А она тем временем произнесла:
– Порою мне жалко планету как маленькую девочку, которую хочется погладить по голове. Она как бы находится вне внушаемости, то есть, ощущения глобальности.
Они расстались уважительно и навсегда.
Макс переехал на другую квартиру.
Вот что вспомнилось ему в затхлой комнате Мота в пору, когда тот обрабатывал каким-то снадобьем полученные накануне поранки и ссадины.
Окончив свое, как он выражался, «дурнодело», Мот, на руках, прошелся по комнате, потом произнес, медленно встав на голову:
– Если бы люди понимали самую простую истину, что без мира не бывает жизни, они бы не враждовали.
Мне кажется, существует какая-то изначальная неприязнь в человеке, заквашенная на его сути.
И он рассказал, как один страховщик, когда он работал под куполом цирка, отпустил веревку, чтобы…
– Он хотел увидеть, как состоится смерть того, кто каждый день рискует.
Зачем?
Ответа на это не даст даже Бог.
Мота спасло то, что он успел схватиться за поперечину перекладины, которую не успели убрать после выступления клоуна-эксцентрика, и, сделав немыслимый вираж, оказался притиснутым к балюстрадке, которая отделяла от манежа первые ряды.

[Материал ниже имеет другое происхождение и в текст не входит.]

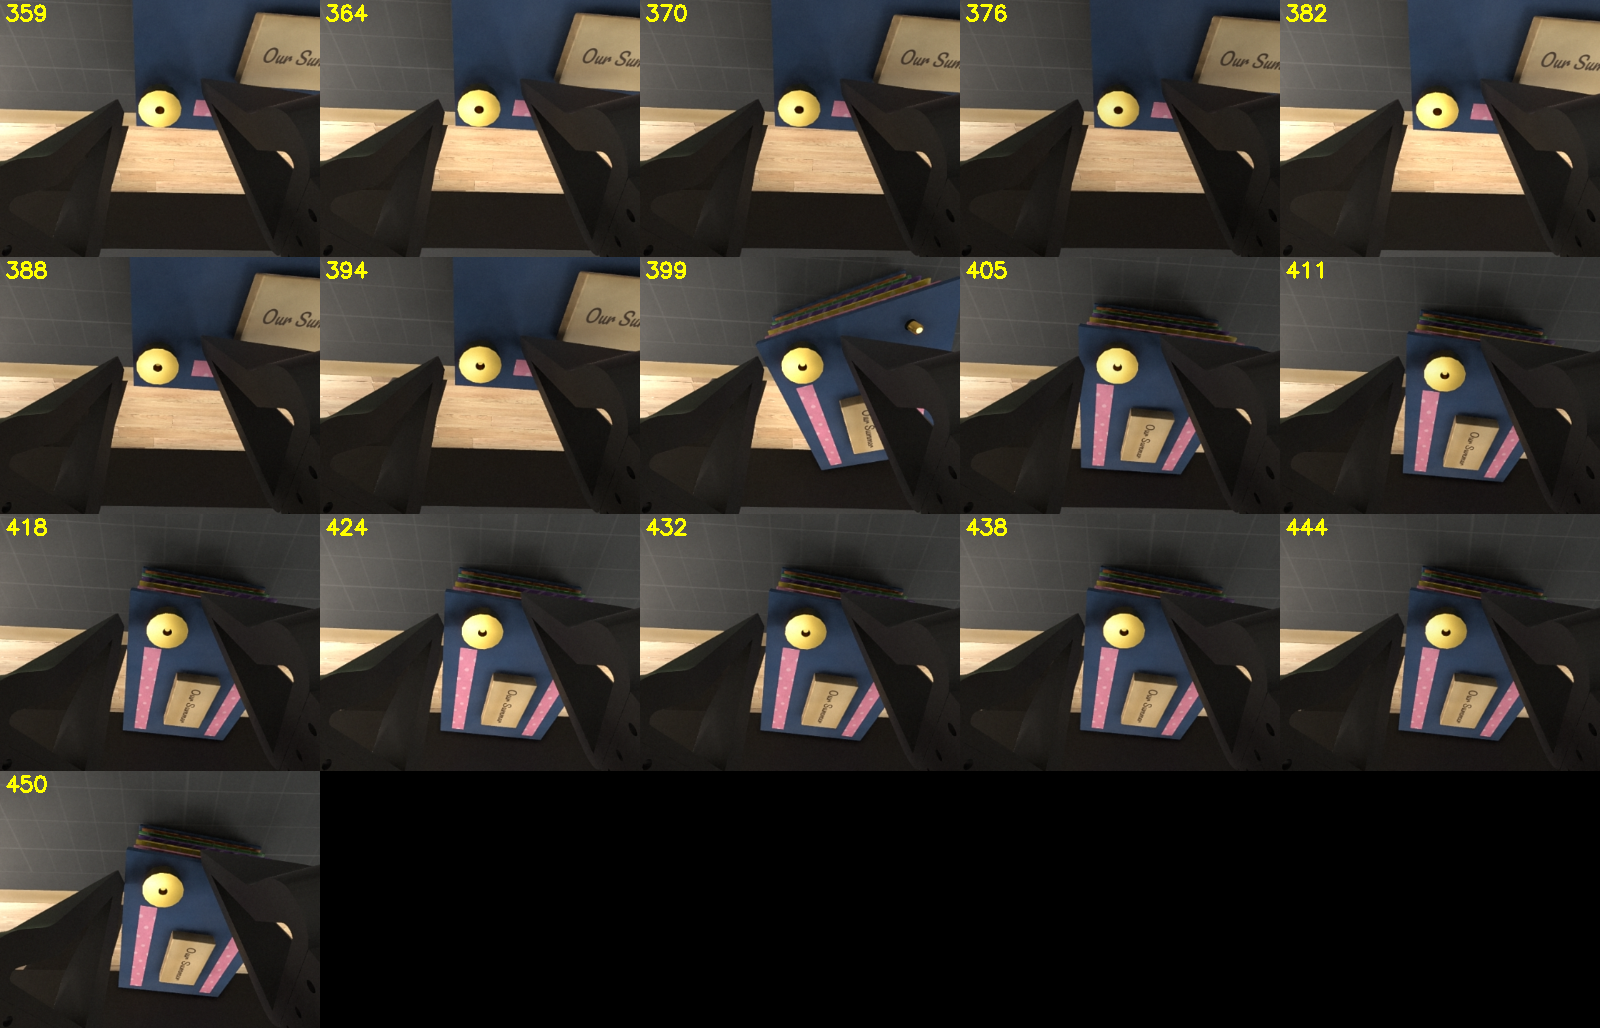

И это так взволновало клоуна, который продолжал бубнить последнюю фразу: «А грушишки-то сладенькие».
Зато зал неистовствовал.
Ему казалось, что все это было так ловко и рискованно задумано.
И в это же время к Моту пришла какая-то, по всему видно, циркачка.
Она была всклокочена, словно ее вытащили из корявого сна.
Корявым был и почерк, которым она изложила какую-то просьбу в оставленной ей записке.
– Видишь, – кивнул Мот, – когда за ней закрылась дверь. – Никак в себя не придет.
Он углубился в чтение неожиданного послания.
– Ну, это уже плутография, – сказал, прочитав то, что было поведано в записке.
А там стояла только одна фраза: «Мот! Я от тебя забеременела».
– Да! – произнес Мот, однако, без улыбки. – Лучше бы мне вчера ни за что не цепляться. И в этот миг в его комнату вошла еще одна женщина.
Она – молча – показала на то место, где у людей двоятся ноги.
– Дай ей ножницы, – попросил Мот, все еще стоя на голове.
Так Макс узнал, что приходившая была глухонемой.
Теперь настала пора объяснить, почему Макс, собственно, оказался у Мота.
Именно здесь Макс сбывал свою заметность.